The three boys learn that the KOKs are bringing Adam's tapes onto the annual KOK-Tail Cruise to serve as entertainment for the alumni. They help the DOG sisters win an all-girl football game against the Tri-Pi's, knowing that tickets to the cruise are the prize. Regardless, KOK chose to bring the Tri-Pi's on the Cruise instead. "Daisy", "Adina", and "Roberta", along with the rest of DOG, hijacked a speed boat to infiltrate the Cruise, incapacitating the Tri-Pi's and marooning them onto a floating raft. Leah dances with Dave/Daisy and confesses to wanting a relationship. "Daisy," knowing the ruse will end soon when the group finds the tape, tells Leah "she" is moving back to Minnesota.

Daisy changes back into Dave for a job interview with an alumnus. After the interview, the three boys change back into their feminine garb and share a group hug in celebration. Leah walks in while Daisy and Adina are embracing and mistakenly thinks that they are in a relationship and the "Minnesota" excuse was fake. She storms out with Daisy following her.

The alumnus later grabs Leah on the rear and she slaps him across the face. He decides to play "DOG Catcher" with his fellow alumnus and calls for Leah to be thrown overboard. Daisy reveals her true identity as Dave to stop the men, including his father, while Roberta is exposed as Doofer when he is caught with the tape, and Adina is exposed as Adam. The KOK High Council convenes to determine their fate, with Dave lamenting the way they have historically treated the DOGs and states he no longer wants to be a member of KOK. Dave accuses fraternity president Spence of stealing the money, and Doofer produces the tape to prove it. On the video it shows Spence stealing the money as revenge against Dave, Adam, and Doofer, The KOKs and the alumnus dethrone Spence and toss him overboard.

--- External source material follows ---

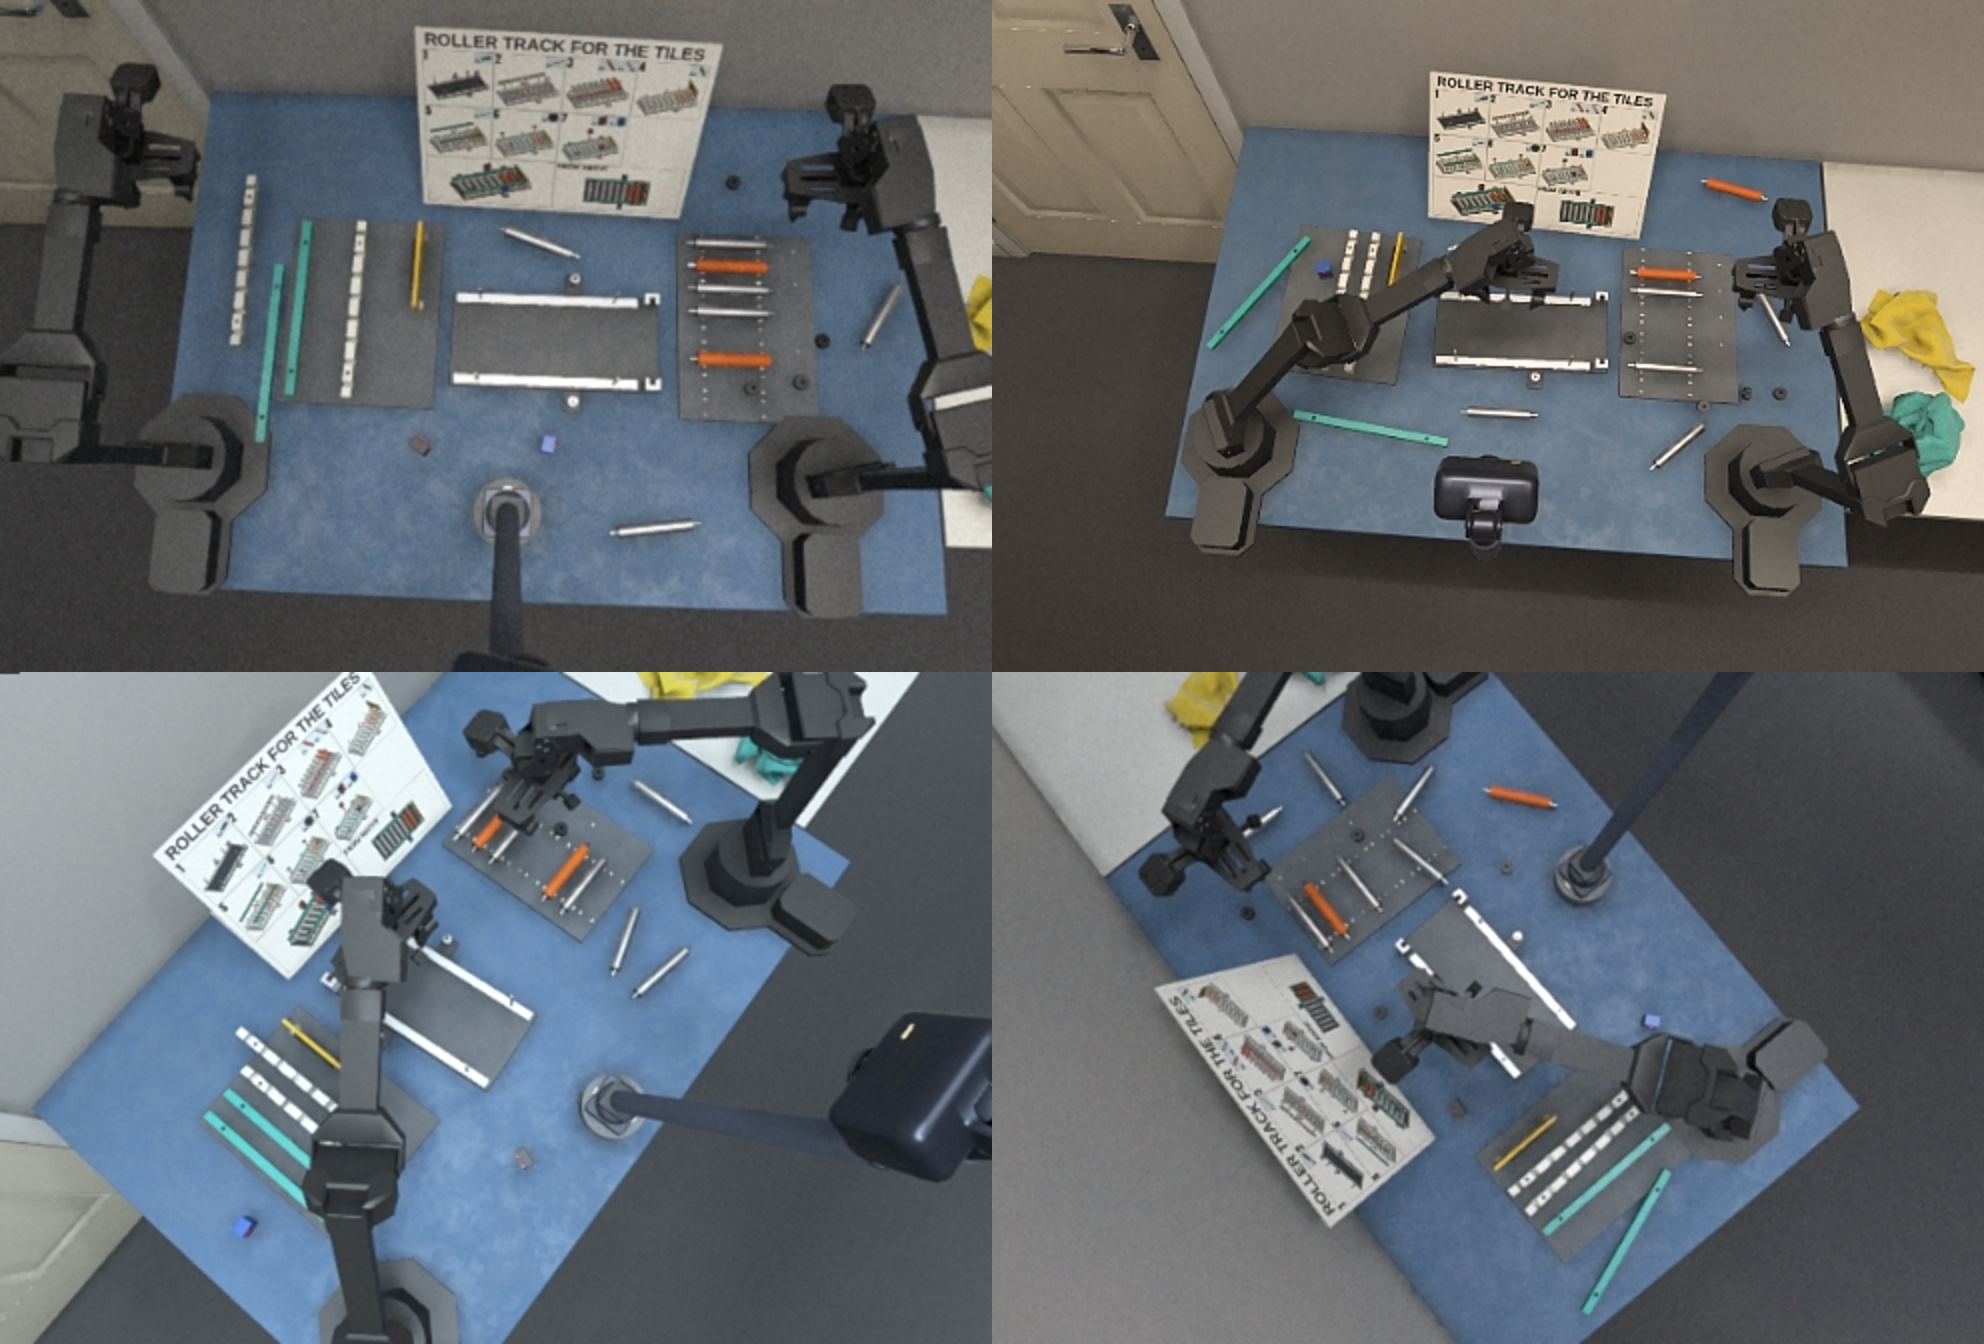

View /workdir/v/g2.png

Later, at the KOK house, Adam is named president. Dave meets with Leah and starts their relationship over, truthfully this time, and Doofer begins a relationship with one of the DOG girls. The rest of KOK make amends with DOG. The Tri-Pi's are still lost at sea.

==Reception==
The film was panned by critics. On Rotten Tomatoes, it has an approval rating of 12% based on 65 reviews, with an average score of 3.22/10. The website's consensus reads: "A sloppy fratboy movie, Sorority Boys offers up a parade of gross-out gags and sex jokes, while insulting and ogling women." Metacritic, which uses a weighted average, assigned the film a score of 25 out of 100, based on 20 critics, indicating "generally unfavorable" reviews.

The film barely made back its $12 million budget, grossing a worldwide total of $12,517,488.

Lisa Schwarzbaum of Entertainment Weekly gave the film a score of a "B", saying that "There are moments of real funniness in this smarter-than-anticipated goof-fest".

Ed Gonzalez of Slant Magazine gave the film 1.5 stars out of 5, explaining his reasoning by the fact that "Sorority Boys only confirms the threat posed to the film industry when homo-wary frat boys are allowed to play director".

The New York Timess A. O. Scott criticized the film's director, saying that "[he] has made a film that even a rabid lowbrow like Homer Simpson (or, when the mood strikes, this critic) would find beneath his dignity".